In the dream, I stood before a mirror in an old public bathroom, which seemed to be part of a previously grand hotel that had fallen into disrepair. The bathroom had beautiful details: crown molding, tarnished gold faucets, turquoise-and-black-tiled walls. The mirror was so foggy and stained that I couldn’t see myself clearly. I turned on the faucet, but no water came out, though I could hear it running in the pipes.

At some point an elderly woman came into the bathroom. She was unremarkable—of medium build, white-haired, dressed in a dignified, old-fashioned way. The only exotic thing about her was the purse she carried: large and rectangular, like an antique doctor’s bag, with a giant metal buckle. It was made of a gleaming purple material that appeared, upon closer inspection, to be snakeskin. I observed the purse with interest but was otherwise indifferent to the woman. She walked into a stall; I heard a muffled drop as the purse was set down on the floor. I tried the faucet again, and this time, water rushed out.

I stared at the water before turning the faucet off again. The woman emerged from the bathroom stall. She was naked from the waist down. She still wore a silk blouse and cardigan, but her pressed pants and heels, even her underwear, had been removed. Between her legs was a rough gray pelt. She did not seem to notice me; she washed her hands in the water—there was no soap—and glanced briefly in the mirror. Then she walked out of the bathroom as perfunctorily as she had arrived.
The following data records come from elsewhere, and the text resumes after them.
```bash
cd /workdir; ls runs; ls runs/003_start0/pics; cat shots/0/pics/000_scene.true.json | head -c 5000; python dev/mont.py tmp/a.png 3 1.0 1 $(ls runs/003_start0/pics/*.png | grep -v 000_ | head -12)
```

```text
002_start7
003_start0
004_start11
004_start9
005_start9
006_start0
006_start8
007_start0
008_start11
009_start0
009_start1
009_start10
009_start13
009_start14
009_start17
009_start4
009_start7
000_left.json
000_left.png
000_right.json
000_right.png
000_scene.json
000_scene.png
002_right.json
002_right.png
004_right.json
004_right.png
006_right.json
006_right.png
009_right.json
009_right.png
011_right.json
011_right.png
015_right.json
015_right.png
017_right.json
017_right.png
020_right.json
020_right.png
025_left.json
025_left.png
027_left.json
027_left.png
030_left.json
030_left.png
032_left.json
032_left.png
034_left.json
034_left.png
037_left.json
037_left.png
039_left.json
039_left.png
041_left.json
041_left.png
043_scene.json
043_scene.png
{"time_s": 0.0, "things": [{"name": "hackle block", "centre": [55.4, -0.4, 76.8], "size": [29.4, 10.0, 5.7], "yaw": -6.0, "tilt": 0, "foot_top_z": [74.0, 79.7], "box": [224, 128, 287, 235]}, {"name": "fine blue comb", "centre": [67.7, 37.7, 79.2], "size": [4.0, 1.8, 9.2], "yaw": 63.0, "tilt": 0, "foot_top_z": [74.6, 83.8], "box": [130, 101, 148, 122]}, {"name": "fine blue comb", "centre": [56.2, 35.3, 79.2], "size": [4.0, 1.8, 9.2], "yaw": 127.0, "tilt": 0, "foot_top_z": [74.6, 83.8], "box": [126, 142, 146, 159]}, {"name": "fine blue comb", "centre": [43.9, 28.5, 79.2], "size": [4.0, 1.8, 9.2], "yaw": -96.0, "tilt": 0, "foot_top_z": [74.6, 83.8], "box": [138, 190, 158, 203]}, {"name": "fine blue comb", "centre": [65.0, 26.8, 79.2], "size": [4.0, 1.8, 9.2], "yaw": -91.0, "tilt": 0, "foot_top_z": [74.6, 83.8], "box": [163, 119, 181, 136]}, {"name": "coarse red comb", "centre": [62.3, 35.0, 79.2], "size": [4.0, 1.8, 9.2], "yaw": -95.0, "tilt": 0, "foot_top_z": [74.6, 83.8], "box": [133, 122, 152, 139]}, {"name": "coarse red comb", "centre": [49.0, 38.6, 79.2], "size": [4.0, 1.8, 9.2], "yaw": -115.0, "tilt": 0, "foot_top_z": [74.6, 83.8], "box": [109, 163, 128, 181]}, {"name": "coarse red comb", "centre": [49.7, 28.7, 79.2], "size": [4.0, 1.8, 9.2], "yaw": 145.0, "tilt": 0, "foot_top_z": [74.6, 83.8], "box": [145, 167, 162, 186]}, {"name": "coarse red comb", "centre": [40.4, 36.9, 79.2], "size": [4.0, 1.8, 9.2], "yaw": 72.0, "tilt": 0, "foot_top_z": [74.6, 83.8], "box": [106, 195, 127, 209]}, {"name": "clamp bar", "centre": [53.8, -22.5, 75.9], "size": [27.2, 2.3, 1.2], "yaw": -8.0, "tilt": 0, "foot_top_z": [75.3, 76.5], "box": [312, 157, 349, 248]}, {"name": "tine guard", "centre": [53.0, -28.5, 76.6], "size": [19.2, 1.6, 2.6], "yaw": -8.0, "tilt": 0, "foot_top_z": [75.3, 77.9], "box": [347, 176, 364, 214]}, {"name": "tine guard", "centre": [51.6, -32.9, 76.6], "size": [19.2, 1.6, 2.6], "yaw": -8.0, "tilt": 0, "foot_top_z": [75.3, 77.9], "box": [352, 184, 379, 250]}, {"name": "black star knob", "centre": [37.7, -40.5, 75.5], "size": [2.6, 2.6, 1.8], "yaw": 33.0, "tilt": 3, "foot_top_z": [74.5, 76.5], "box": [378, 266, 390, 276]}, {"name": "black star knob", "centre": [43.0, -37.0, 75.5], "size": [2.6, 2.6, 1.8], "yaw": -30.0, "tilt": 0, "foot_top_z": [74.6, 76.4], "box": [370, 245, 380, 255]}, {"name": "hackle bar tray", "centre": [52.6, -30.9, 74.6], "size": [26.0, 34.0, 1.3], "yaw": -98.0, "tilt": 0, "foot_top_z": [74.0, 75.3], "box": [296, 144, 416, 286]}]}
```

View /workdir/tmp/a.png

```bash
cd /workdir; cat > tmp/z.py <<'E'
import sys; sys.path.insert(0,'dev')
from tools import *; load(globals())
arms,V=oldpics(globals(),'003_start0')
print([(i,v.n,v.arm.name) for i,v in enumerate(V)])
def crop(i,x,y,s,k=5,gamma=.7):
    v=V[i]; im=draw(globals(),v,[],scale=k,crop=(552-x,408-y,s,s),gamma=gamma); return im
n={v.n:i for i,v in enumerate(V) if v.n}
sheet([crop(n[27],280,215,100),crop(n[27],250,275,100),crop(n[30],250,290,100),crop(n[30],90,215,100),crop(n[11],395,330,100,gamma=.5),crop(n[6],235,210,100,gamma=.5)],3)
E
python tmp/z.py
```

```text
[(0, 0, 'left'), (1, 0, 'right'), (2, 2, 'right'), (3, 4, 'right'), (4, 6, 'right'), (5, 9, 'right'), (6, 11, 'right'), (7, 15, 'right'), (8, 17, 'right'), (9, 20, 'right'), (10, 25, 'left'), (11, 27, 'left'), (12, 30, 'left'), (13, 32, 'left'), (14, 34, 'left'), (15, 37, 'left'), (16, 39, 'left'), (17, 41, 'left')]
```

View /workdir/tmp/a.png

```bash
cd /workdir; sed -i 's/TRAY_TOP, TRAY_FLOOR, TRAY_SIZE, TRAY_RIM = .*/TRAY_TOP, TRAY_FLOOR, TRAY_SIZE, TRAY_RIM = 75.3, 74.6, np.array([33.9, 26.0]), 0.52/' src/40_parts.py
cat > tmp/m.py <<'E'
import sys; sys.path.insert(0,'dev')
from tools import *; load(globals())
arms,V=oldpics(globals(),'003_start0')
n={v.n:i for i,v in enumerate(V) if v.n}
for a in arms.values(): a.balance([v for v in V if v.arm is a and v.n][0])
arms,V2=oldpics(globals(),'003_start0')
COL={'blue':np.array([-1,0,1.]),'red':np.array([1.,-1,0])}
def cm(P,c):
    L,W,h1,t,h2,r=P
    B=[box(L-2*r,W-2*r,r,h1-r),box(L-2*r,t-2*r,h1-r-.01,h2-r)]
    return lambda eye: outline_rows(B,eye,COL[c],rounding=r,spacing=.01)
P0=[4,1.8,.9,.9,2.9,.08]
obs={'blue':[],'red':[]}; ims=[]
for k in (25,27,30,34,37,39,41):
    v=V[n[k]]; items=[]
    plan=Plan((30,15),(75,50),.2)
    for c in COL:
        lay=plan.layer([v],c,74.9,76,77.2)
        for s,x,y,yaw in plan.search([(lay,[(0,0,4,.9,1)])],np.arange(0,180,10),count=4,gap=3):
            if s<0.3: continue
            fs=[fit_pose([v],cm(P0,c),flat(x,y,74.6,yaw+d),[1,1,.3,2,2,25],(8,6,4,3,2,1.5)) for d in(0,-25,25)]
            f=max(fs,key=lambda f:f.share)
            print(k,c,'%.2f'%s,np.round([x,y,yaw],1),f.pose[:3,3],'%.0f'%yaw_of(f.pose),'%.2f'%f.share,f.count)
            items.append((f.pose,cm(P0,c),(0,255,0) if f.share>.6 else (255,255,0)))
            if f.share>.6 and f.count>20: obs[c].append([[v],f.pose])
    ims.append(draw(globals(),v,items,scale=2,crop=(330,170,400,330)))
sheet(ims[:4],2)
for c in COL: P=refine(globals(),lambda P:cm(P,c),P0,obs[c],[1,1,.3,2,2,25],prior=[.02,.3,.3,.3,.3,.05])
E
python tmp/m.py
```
The door of the stall she had used swung open with a slow, rusty whine. It was empty except for the purple snakeskin purse. Loud noises came from outside the bathroom, and I knew that others would soon come in search of the purse, that I would be implicated as its new owner. I needed to move the purse, but first I had to see what was inside it. I went into the bathroom and pressed on the buckle. There was a click like the sound of a gun’s safety being switched off. The lid of the purse opened automatically, willingly. And then I woke.

I told Gabe about the dream, late at night in the Bunk Room when we knew Keller had already gone to sleep. He listened with the knit-browed interest of a psychiatrist, and though there was no judgment on his face, he couldn’t unlock the dream any better than I could. We still slept in our own beds—still barely touched, aside from the brief brush of arms as he sidled past me in the kitchen—but we had begun to talk late into the evening, Gabe leaning over the ledge of his top bunk and I looking up from below. Sometimes we talked about our dreams. Other times, we talked about Keller.